Gegen dieses Urteil hat der Antragsteller Berufung eingelegt. Er hält an seiner Rechtsauffassung fest, nach der das Kammermitglied sowohl gegen die gesetzliche Arzneimittelpreisbindung als auch gegen berufsrechtliche Vorschriften verstoßen habe. Durch die Einräumung der Boni auf rezeptpflichtige Heilmittel habe er den einheitlichen Apothekenabgabepreis unterlaufen. Eine berufsrechtliche Sanktion dieses Verhaltens sei auch grundrechtlich zulässig, weil es vernünftigen Zwecken des Gemeinwohls diene. Entgegen der Auffassung der Vorinstanz bestehe kein Wertungswiderspruch zwischen den Vorgaben des Wettbewerbsrechts und den öffentlich-rechtlichen Preisbindungsvorschriften. Letztere enthielten weder eine Spürbarkeitsschwelle noch einen Bagatellvorbehalt. Dies habe letztlich auch der Bundesgerichtshof in mehreren Entscheidungen festgestellt. Mit der Werbeaktion verschaffe sich der Antragsteller ersichtlich einen unzulässigen Wettbewerbsvorteil. Dies sei im Interesse einer flächendeckenden Versorgung der Bevölkerung mit Arzneimitteln zu vermeiden.
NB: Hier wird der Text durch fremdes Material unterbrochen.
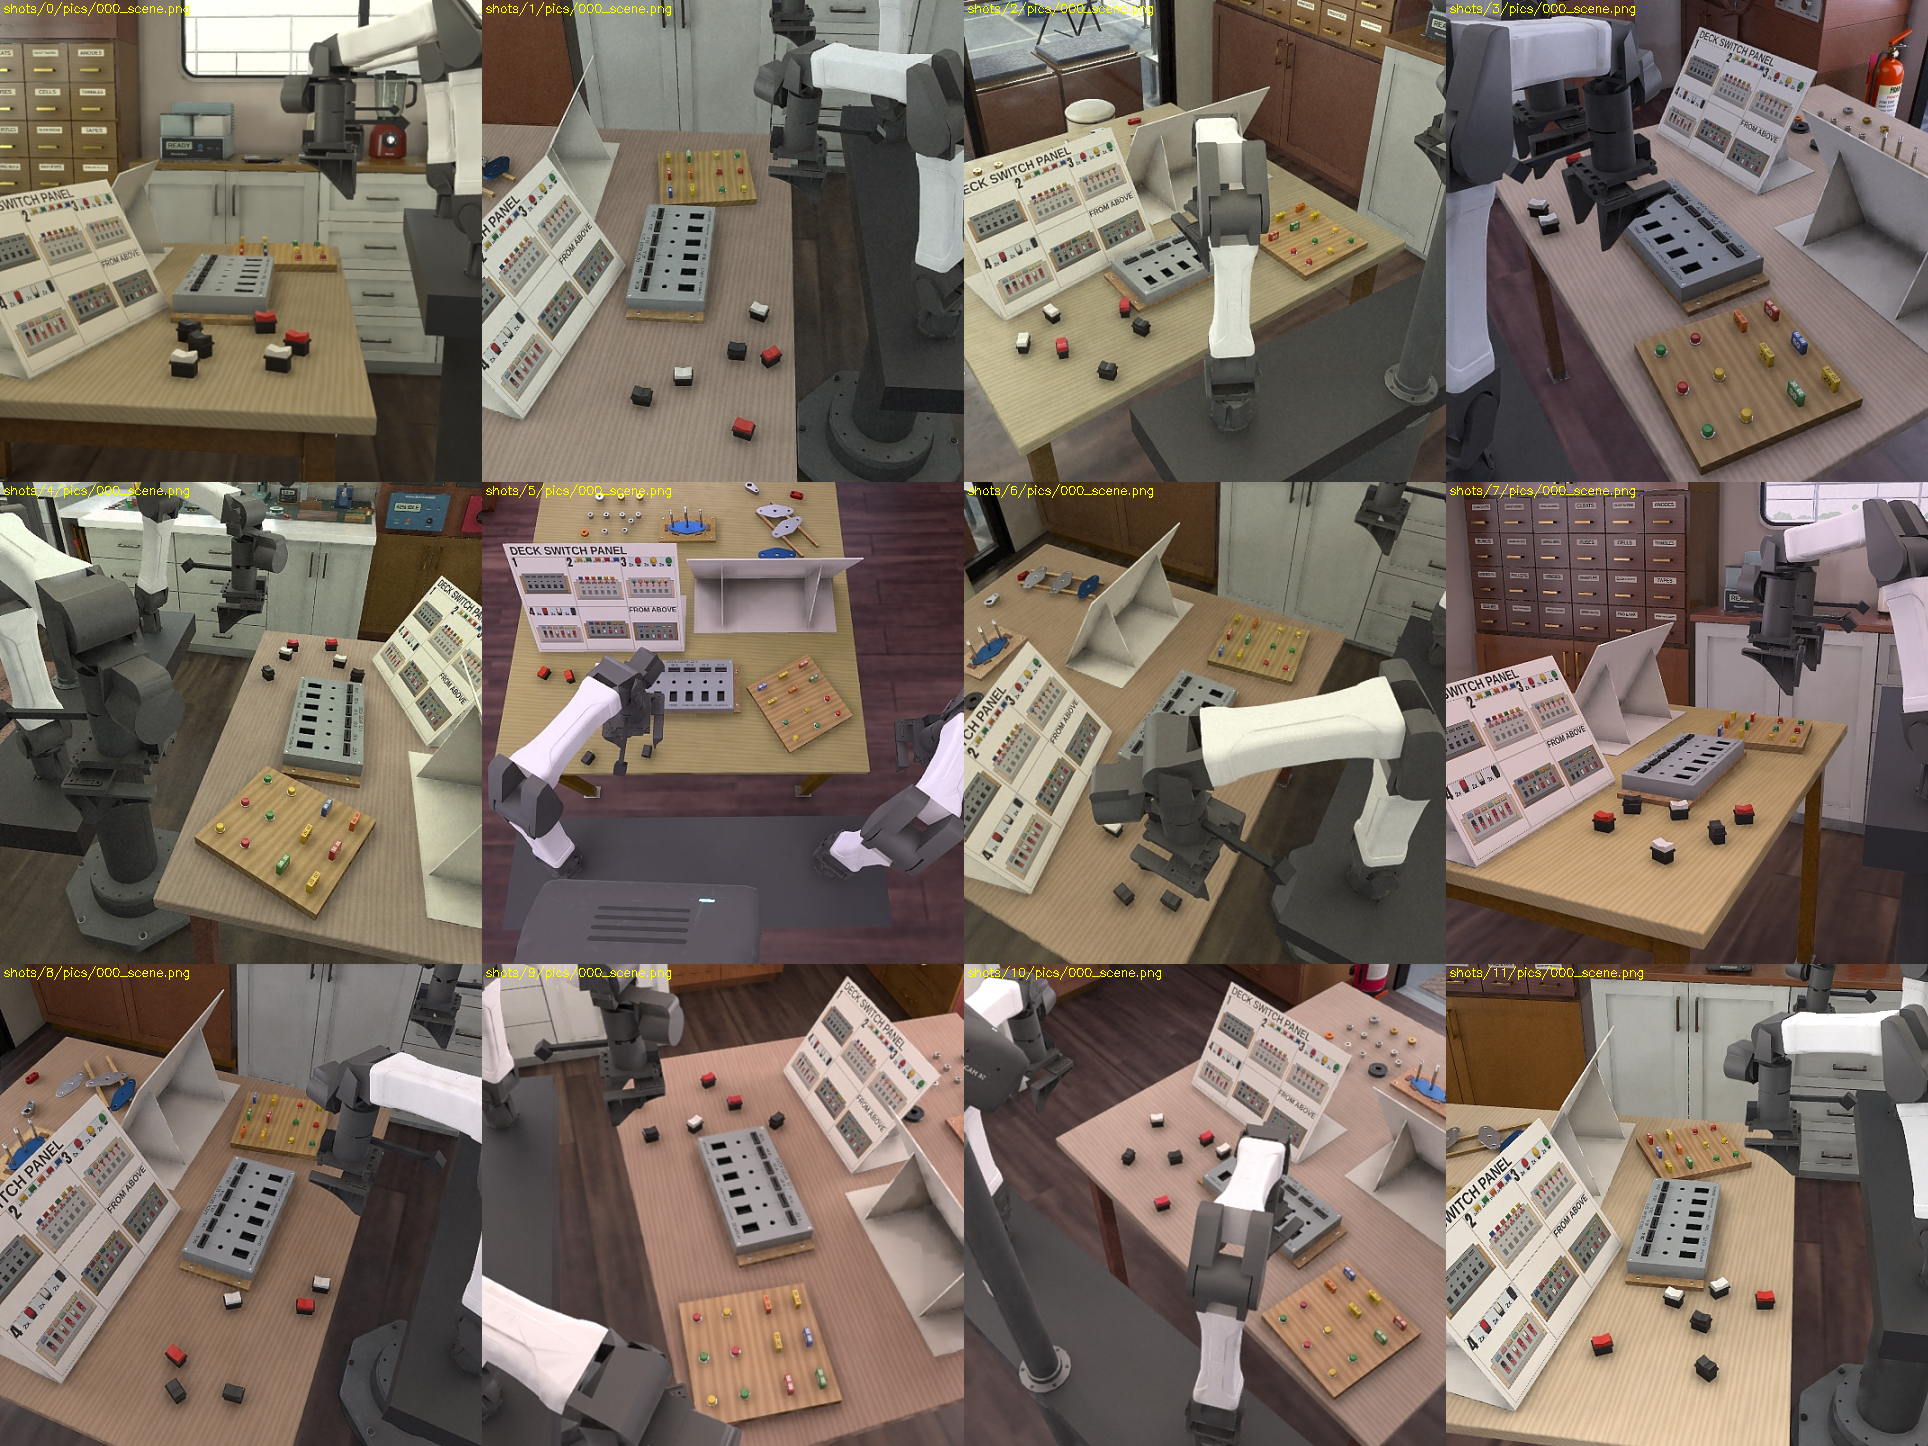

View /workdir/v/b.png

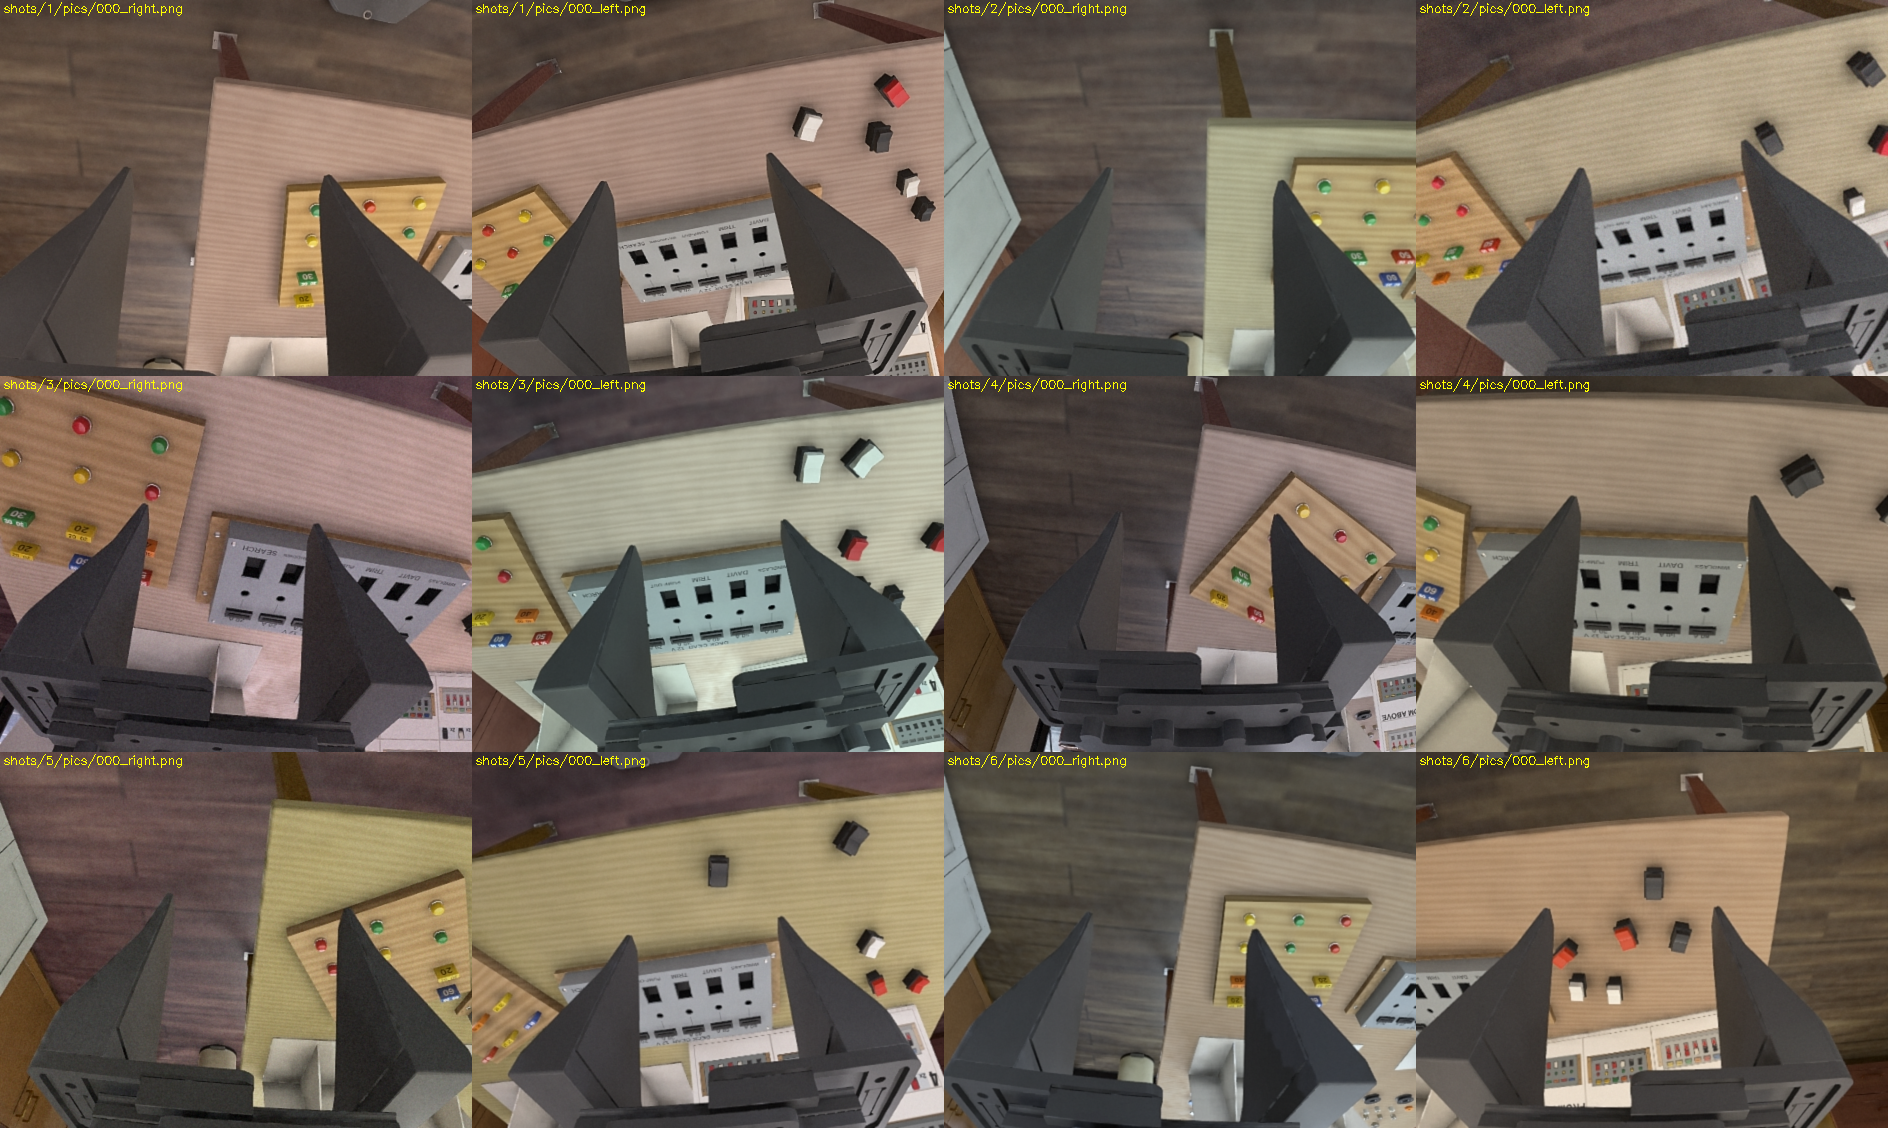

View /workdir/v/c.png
Es müsse gewährleistet werden, dass alle Apotheken in der Lage seien, ein wirtschaftliches Auskommen zu haben. Durch ein Absehen von einer berufsrechtlichen Ahndung würden diejenigen Apotheker unzumutbar und unverhältnismäßig schlechter gestellt, die sich trotz schwierigster gesundheitspolitischer Rahmenbedingungen gesetzeskonform verhielten.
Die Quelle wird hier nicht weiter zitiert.